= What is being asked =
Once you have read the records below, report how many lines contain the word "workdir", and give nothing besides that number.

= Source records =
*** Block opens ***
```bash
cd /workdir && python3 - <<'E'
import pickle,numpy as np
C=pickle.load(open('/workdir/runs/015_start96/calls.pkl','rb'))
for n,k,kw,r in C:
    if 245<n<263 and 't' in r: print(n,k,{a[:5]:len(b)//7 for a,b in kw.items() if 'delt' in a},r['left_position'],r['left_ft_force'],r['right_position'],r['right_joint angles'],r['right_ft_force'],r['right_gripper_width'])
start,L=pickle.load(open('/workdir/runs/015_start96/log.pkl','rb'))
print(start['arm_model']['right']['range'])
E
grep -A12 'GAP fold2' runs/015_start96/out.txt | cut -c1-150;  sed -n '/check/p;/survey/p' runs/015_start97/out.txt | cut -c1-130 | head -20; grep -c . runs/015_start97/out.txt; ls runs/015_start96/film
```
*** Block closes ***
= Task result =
3